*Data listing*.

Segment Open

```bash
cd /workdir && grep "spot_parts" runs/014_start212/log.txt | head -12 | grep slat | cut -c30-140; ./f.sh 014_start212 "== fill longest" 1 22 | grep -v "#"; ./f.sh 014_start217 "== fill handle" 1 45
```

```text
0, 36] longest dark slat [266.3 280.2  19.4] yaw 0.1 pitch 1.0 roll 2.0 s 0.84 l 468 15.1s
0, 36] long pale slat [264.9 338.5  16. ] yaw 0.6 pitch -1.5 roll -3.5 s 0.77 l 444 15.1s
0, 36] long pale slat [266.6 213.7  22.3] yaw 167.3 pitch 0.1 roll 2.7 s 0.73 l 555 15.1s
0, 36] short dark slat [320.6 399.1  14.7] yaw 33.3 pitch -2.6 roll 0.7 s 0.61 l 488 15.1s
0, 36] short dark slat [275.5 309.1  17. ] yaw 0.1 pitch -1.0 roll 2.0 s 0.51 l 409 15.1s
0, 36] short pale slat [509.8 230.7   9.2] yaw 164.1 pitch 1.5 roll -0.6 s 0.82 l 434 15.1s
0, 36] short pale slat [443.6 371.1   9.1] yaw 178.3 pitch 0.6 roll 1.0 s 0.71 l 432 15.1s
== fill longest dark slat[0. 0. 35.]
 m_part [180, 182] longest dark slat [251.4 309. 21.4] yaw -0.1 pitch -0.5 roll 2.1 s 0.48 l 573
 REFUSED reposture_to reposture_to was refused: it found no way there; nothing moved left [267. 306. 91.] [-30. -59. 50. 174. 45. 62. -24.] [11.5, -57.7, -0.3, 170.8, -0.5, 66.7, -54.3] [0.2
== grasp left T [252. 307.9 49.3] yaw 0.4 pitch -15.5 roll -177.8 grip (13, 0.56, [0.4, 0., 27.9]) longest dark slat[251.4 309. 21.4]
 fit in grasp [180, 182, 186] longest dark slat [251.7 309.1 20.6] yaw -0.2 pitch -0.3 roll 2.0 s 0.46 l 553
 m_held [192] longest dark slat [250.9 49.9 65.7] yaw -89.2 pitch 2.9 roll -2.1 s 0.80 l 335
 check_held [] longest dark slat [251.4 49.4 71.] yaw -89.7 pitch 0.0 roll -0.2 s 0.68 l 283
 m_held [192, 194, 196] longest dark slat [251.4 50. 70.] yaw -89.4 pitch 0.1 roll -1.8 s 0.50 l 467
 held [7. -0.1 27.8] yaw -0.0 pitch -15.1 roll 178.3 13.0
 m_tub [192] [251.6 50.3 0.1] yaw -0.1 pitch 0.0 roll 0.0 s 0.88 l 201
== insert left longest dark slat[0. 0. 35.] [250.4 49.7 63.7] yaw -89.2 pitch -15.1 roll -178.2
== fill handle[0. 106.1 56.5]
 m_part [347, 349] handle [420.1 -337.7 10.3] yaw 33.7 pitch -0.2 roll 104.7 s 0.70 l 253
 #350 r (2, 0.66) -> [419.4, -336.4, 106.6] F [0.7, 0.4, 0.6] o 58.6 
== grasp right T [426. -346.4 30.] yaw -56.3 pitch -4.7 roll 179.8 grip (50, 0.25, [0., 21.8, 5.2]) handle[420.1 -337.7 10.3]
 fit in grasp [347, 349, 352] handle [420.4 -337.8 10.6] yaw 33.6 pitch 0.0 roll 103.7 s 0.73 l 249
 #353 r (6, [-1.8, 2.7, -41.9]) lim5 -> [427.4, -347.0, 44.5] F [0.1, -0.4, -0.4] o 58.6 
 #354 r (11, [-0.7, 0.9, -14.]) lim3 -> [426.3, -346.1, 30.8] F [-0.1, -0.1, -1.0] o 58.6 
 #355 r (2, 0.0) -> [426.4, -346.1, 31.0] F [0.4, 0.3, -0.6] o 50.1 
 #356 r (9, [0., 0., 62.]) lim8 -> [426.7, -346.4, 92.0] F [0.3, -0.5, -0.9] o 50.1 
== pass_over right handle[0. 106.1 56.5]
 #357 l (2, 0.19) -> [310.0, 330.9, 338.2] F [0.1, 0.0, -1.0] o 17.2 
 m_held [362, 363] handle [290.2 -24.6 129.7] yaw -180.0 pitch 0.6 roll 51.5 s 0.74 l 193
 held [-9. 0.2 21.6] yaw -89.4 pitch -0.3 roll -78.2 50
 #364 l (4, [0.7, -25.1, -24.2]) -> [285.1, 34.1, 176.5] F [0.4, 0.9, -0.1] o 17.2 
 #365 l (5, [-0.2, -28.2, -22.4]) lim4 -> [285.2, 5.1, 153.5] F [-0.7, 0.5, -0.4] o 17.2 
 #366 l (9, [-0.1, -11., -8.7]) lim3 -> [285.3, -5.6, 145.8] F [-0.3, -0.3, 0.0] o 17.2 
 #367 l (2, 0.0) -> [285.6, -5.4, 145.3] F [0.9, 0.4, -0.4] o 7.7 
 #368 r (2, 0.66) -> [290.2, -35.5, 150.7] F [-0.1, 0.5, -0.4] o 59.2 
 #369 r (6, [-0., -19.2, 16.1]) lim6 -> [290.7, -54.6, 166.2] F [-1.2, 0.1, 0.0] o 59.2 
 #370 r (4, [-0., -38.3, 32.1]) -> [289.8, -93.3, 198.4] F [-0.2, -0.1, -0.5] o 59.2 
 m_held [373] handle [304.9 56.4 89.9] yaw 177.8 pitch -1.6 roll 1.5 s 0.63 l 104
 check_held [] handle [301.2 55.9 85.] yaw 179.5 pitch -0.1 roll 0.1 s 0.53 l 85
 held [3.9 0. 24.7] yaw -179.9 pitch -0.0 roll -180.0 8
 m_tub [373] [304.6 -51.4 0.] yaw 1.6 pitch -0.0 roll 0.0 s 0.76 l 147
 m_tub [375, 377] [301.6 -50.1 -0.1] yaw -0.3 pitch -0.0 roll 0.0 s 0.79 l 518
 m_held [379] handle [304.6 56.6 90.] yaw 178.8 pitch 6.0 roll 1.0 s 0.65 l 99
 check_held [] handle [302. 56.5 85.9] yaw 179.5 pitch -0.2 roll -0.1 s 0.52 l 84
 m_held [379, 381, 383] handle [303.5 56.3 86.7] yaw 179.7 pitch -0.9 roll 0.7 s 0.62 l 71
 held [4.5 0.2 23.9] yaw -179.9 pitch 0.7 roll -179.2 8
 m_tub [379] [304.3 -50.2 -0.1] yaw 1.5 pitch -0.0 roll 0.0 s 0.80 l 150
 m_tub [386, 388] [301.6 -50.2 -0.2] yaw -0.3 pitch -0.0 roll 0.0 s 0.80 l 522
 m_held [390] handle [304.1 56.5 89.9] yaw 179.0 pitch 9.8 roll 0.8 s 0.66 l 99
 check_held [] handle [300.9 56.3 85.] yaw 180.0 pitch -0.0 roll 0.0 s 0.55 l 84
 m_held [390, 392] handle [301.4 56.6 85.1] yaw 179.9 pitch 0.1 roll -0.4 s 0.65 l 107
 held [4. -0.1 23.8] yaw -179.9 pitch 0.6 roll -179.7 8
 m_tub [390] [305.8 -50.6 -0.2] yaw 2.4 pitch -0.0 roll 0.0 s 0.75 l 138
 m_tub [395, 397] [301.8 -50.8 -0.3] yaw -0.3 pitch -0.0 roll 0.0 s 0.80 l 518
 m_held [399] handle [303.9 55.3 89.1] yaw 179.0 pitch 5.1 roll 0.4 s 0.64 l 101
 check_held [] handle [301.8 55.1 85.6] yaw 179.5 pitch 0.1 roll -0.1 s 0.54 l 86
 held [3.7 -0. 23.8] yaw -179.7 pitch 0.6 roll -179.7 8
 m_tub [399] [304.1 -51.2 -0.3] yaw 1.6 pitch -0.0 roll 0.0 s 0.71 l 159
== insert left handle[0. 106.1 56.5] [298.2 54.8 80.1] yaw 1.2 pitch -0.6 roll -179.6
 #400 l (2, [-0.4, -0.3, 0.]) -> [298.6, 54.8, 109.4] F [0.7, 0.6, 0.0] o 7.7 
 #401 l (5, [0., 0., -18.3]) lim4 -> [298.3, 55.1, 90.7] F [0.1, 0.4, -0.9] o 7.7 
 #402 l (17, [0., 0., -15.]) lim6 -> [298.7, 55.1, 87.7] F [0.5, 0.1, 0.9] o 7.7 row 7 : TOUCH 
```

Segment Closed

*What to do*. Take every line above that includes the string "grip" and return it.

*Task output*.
== grasp left T [252. 307.9 49.3] yaw 0.4 pitch -15.5 roll -177.8 grip (13, 0.56, [0.4, 0., 27.9]) longest dark slat[251.4 309. 21.4]
== grasp right T [426. -346.4 30.] yaw -56.3 pitch -4.7 roll 179.8 grip (50, 0.25, [0., 21.8, 5.2]) handle[420.1 -337.7 10.3]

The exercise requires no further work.